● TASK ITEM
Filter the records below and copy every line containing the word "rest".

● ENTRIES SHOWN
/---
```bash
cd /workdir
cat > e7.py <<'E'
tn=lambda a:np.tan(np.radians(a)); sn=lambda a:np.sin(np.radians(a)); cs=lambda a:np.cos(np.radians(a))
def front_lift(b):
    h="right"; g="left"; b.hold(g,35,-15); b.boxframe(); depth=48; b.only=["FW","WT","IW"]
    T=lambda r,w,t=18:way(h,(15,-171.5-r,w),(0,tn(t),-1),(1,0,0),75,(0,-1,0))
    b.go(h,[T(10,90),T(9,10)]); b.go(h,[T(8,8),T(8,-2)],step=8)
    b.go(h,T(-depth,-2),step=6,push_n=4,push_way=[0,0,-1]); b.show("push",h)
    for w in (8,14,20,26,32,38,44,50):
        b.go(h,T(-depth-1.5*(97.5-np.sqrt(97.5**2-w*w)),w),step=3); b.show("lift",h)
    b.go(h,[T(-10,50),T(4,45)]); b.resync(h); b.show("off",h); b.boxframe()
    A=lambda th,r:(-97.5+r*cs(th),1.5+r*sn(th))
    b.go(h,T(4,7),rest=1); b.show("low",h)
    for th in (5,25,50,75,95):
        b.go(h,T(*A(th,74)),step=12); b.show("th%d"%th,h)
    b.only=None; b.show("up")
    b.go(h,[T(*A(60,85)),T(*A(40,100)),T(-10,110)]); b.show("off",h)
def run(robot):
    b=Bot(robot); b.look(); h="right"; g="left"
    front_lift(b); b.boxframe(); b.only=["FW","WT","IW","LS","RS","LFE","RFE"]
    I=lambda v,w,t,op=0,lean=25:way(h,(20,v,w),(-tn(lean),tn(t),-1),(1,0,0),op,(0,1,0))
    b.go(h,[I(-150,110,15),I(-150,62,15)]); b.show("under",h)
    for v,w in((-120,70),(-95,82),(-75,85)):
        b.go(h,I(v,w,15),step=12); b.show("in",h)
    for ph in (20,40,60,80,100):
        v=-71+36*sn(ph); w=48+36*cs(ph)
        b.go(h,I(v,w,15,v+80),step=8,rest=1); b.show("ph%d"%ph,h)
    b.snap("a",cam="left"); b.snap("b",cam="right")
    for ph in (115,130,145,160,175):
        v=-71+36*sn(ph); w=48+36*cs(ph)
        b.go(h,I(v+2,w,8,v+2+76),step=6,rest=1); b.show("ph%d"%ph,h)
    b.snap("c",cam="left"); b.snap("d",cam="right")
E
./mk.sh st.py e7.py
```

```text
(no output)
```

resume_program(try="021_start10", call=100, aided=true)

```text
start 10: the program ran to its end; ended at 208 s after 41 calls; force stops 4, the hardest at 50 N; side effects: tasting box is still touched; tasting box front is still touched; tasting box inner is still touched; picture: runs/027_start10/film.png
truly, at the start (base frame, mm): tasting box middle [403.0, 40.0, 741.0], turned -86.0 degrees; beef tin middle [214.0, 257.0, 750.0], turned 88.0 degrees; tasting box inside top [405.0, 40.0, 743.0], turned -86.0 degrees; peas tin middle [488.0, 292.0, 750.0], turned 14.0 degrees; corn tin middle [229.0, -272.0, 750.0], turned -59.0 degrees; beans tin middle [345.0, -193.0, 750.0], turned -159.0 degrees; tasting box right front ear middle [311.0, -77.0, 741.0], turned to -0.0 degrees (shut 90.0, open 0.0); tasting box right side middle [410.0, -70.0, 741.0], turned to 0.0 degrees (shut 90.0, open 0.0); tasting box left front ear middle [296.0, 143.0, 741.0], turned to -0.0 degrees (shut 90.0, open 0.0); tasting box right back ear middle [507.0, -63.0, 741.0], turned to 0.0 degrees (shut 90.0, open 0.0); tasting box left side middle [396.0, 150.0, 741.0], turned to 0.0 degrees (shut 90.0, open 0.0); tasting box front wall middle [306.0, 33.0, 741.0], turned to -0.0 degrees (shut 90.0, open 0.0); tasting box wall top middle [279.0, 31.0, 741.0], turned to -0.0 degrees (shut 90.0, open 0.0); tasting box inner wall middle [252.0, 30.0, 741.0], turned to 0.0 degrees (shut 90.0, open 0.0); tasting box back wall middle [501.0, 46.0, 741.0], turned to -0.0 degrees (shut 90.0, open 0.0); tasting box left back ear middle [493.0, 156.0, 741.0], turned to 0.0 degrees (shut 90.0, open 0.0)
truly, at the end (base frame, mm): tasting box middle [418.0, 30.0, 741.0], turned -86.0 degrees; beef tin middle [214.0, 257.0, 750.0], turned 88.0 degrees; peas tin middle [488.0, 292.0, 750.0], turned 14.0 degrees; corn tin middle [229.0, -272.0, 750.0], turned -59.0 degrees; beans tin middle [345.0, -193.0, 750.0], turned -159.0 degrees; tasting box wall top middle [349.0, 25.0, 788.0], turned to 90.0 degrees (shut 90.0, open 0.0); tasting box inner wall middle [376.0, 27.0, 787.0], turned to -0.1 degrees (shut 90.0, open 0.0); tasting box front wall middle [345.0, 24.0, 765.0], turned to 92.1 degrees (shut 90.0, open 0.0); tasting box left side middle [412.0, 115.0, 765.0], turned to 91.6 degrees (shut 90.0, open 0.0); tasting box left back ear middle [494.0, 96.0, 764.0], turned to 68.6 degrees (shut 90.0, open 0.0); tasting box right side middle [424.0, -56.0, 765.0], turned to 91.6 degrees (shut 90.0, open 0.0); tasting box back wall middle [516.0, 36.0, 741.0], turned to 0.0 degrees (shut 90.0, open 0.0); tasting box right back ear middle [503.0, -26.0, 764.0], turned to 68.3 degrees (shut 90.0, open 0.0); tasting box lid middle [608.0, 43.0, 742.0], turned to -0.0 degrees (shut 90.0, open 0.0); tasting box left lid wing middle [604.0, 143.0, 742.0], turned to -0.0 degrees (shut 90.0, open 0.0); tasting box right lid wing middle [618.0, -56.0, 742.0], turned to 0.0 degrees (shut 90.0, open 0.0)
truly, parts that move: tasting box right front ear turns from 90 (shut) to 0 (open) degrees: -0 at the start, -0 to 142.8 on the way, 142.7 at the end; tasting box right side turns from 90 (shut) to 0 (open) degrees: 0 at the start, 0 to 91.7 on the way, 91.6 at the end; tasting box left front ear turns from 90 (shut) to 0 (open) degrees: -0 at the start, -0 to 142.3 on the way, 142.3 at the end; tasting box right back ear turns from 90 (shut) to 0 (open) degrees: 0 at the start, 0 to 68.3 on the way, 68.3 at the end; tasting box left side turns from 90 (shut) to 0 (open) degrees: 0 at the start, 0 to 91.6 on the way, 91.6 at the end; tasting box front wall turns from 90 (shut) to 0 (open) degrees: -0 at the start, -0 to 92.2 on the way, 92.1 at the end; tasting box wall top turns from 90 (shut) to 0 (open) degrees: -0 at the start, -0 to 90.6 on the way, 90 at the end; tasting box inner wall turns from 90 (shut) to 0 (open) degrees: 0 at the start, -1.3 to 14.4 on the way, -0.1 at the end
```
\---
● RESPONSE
    b.go(h,T(4,7),rest=1); b.show("low",h)
        b.go(h,I(v,w,15,v+80),step=8,rest=1); b.show("ph%d"%ph,h)
        b.go(h,I(v+2,w,8,v+2+76),step=6,rest=1); b.show("ph%d"%ph,h)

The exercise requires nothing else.